How may I oblige you?

I find I'm not quick to share much about my life right now. Questions that were once surface level and easy to answer, are no longer so easy. Nothing is easy. Nothing is simple. Hopefully one day I'll be able to sort all of this through my head and answers will come quickly again, but not now. For now I will just listen to others speak and smile and nod...

I have met a few people recently who encouraged me to write more on the blog. They informed me that I need to give more insight as to the happenings in the Dunnam world. Frankly, I don't really know what to write most days. I mean, what do you really want to know? Life for everyone in our household seems pretty normal most days. You all probably don't really want to know about the days that are so hard to bear I wish I could close my eyes and never wake up, or the constant struggle I face of whether or not I should take something to help me through these rough days. Do you really want to know things like the fright that takes over my entire being when I can't see one of my kids for a second in the store or the sheer terror that consumes me when I can't hear the big kids playing in the backyard, or a hundred other things just like those? I wish I were more eloquent and could think of a way to write about the things that terrify me without sounding so (hmm, what's the word am I looking for?) weird.

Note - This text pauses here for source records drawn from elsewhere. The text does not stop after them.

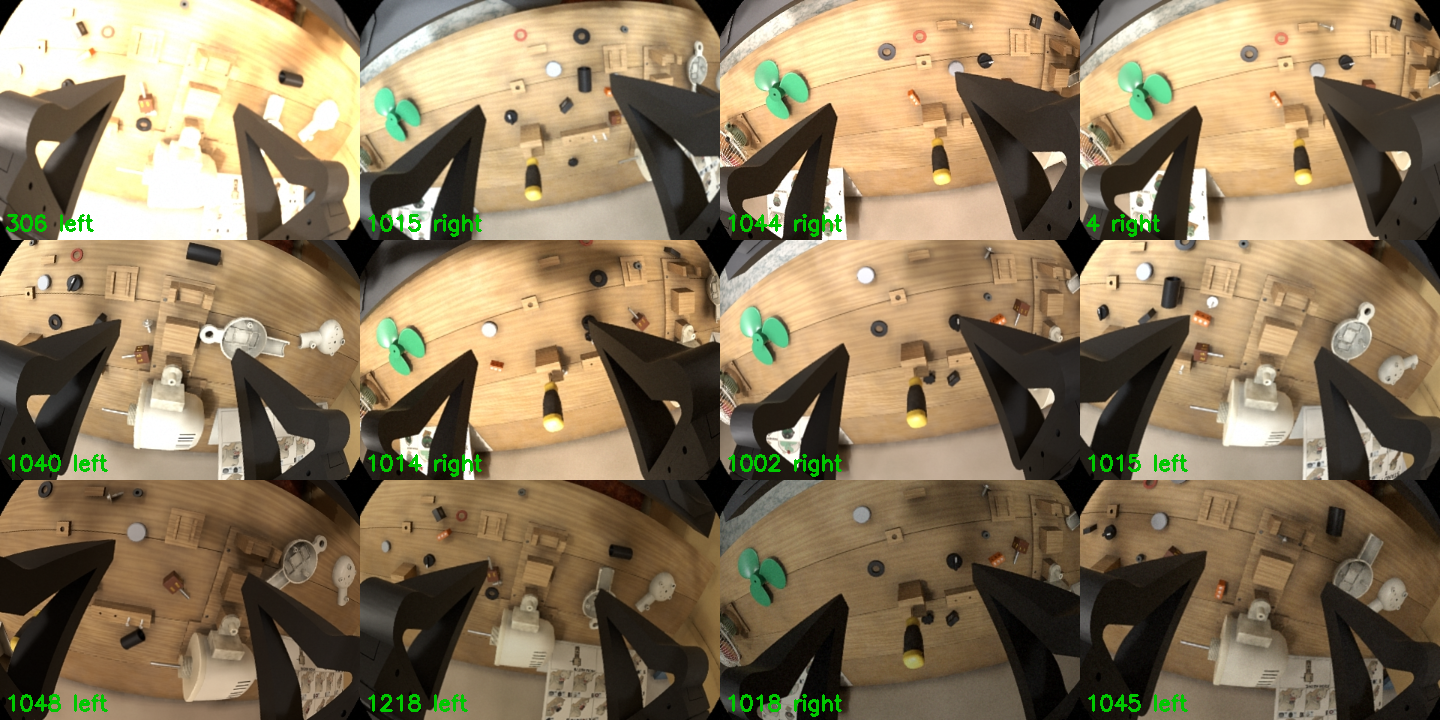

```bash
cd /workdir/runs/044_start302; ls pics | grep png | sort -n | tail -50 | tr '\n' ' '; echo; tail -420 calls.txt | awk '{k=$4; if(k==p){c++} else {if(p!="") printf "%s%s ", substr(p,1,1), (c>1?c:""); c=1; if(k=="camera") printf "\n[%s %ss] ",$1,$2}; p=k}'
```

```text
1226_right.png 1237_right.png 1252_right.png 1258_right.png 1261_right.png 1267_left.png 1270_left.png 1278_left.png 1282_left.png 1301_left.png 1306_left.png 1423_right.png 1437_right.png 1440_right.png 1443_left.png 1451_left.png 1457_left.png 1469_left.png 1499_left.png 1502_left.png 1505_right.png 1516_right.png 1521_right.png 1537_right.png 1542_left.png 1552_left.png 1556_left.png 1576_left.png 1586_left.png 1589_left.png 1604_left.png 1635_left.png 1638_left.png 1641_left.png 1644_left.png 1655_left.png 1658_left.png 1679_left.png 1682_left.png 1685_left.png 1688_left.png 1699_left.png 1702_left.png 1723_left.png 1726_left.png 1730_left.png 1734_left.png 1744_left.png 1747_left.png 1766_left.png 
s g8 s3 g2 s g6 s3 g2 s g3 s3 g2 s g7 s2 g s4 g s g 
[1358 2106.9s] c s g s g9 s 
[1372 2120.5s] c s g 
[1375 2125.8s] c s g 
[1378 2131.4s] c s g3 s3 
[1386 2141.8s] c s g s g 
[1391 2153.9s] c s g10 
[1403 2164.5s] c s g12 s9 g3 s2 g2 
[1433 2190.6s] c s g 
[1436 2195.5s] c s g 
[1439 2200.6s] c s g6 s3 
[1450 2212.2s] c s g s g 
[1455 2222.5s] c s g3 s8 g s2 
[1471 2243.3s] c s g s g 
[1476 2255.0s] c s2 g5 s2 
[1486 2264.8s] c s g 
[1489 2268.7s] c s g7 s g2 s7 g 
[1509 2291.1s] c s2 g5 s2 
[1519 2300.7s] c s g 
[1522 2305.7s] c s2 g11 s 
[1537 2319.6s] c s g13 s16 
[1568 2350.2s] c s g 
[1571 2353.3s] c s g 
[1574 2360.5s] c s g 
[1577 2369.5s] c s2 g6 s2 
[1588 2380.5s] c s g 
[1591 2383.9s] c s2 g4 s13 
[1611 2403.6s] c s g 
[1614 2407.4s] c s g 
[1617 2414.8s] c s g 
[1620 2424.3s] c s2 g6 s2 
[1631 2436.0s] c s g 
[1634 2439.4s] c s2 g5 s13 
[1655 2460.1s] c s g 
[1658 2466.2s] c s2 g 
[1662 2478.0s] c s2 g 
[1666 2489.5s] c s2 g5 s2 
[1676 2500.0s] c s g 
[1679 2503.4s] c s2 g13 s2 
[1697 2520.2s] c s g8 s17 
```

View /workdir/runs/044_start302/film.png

I think it's just a little strange or maybe even a little insulting when someone I haven't seen in a while hugs my neck and says how sorry they were to hear about Emma, then looks at me with a slight head tilt and says, "how are you doing?" What do they want to hear? Would it make them happy to know my daily struggles? Do they really think everything is really already okay? It's only been 8 months, for crying out loud!! I remember going to the pediatrician a couple of months after Emma passed away, and someone in the office said, "are things starting to get back to normal now?" Seriously!? I buried my almost 4 year old daughter a couple of months ago! Will things ever be normal again? My standard answer has become something like, "hanging in there" or "we're making it." I guess I needed to vent a bit. Sorry. For the most part, we are doing pretty well, and I don't want to dig a hole and bury myself in it every day. But some days are very hard, and it really never ceases to amaze me what comes out of people's mouths. I'll never forget the words of one well-meaning woman one day, when upon looking at Emma (before her last couple of weeks with us) said, "poor thing is just wasting away to nothing isn't she?" How do you respond to that one without losing it in front of your children? Or maybe I should have lost it. Kelvin and I had a line we shared between us and a few of our friends when someone would say or do something that didn't set quite so well with us. We would look at each other and say, "they need a stupid sticker." One of our friends actually printed some "stupid" stickers for us. I wish I really could give them to some people.